Старая гнусавая шарманка этот мир идейных дел и слов. Для глупцов – хорошая приманка,
подлецам – порядочный улов».
История сложилась так, как сложилась, и запомнила того,
кого запомнила… и официанта.
Еще одна отличительная особенность воспоминаний о Сергее
Александровиче – это то, что в общей своей массе, а масса внушительная, они
напоминают сценарий фильма под рабочим названием «Спившийся самоубийца»,
написанный группой сценаристов, каждый из которых знал лишь общую идею будущего
«кина» и имел весьма отдаленное представление о
замысле своих соавторов. Не договорившись между собой, они дружно написали об
одном и том же эпизоде, но с разными, а то и взаимоисключающими подробностями,
относя этот эпизод к любому времени по своему желанию. А какие изменения
претерпевают воспоминания одного и того же мемуариста с течением лет или в
зависимости от того, как описанный эпизод вспоминают другие! При этом часто
выясняется, что мемуарист вовсе не видел описываемых событий и видеть не мог.
Особо порадовали в этом отношении Эрлих с Устиновым,
оставившие воспоминания о последних часах жизни Сергея Александровича.

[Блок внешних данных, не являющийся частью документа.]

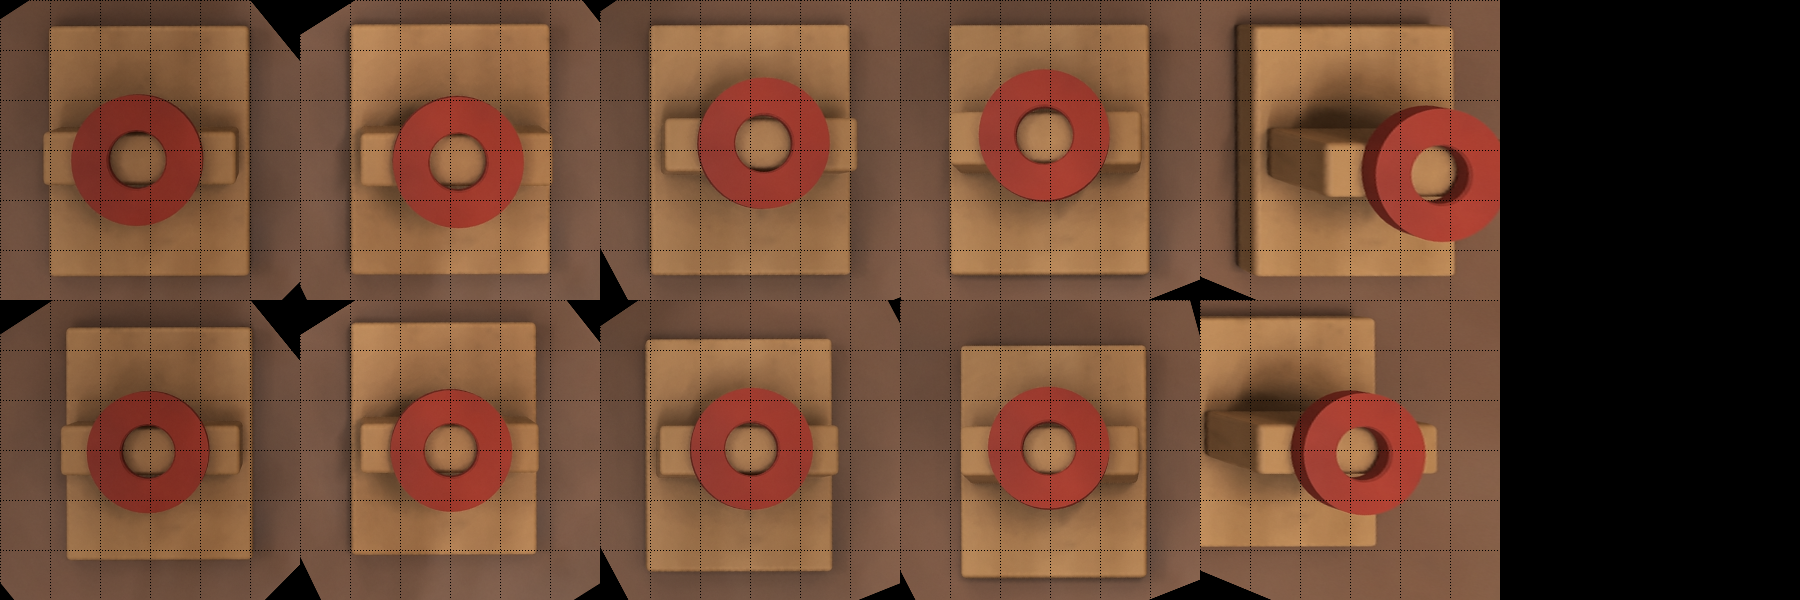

Совпадают в этих бесценных свидетельствах только время и место описываемых
событий. Большее доверие вызывает Эрлих. И потому, что вспоминает последний
день Есенина достаточно подробно, и потому, что в его рассказе есть место всем,
кто заходил к Сергею Александровичу. Устинов же отчего-то предпочел остаться с
Есениным один на один, усадить его к себе на колени, заставить плакать
страшными «трезвыми слезами» (а куда деваться? – вскрытие показало, что Есенин
был трезв) и быть невыносимым. Видимо, в его понимании самоубийца должен вести
себя именно так. Кроме того, Эрлих корректив в свой рассказ с течением времени
не вносил. Устинов же сколько раз пытался вспомнить события 27 декабря, столько
раз его изобретательная, но неверная память подсовывала ему разные варианты. И
оба они старательно избегают говорить о последнем вечере Есенина и спешат
поскорее покинуть его номер. Впрочем, Эрлиху приходится вернуться. Да,
вероятно, о последних днях Сергея Александровича Эрлих написал правду, просто
не всю… из скромности. Чтобы написать всю, пришлось бы слишком много говорить о
себе. Может, и о последнем вечере Есенина правдивый Эрлих промолчал по той же
причине. Однако в своей книге «Право на песнь» Эрлих просит прощения у мёртвого
Есенина за «большую вину», которой тот не знал. Возможно, обещавшее быть
спасительным молчание стало пыткой и для Устинова. Но прервать его он не успел:
Устинова нашли повешенным на следующий день после того, как он сказал, что не
может больше терпеть и расскажет всю правду о смерти Есенина.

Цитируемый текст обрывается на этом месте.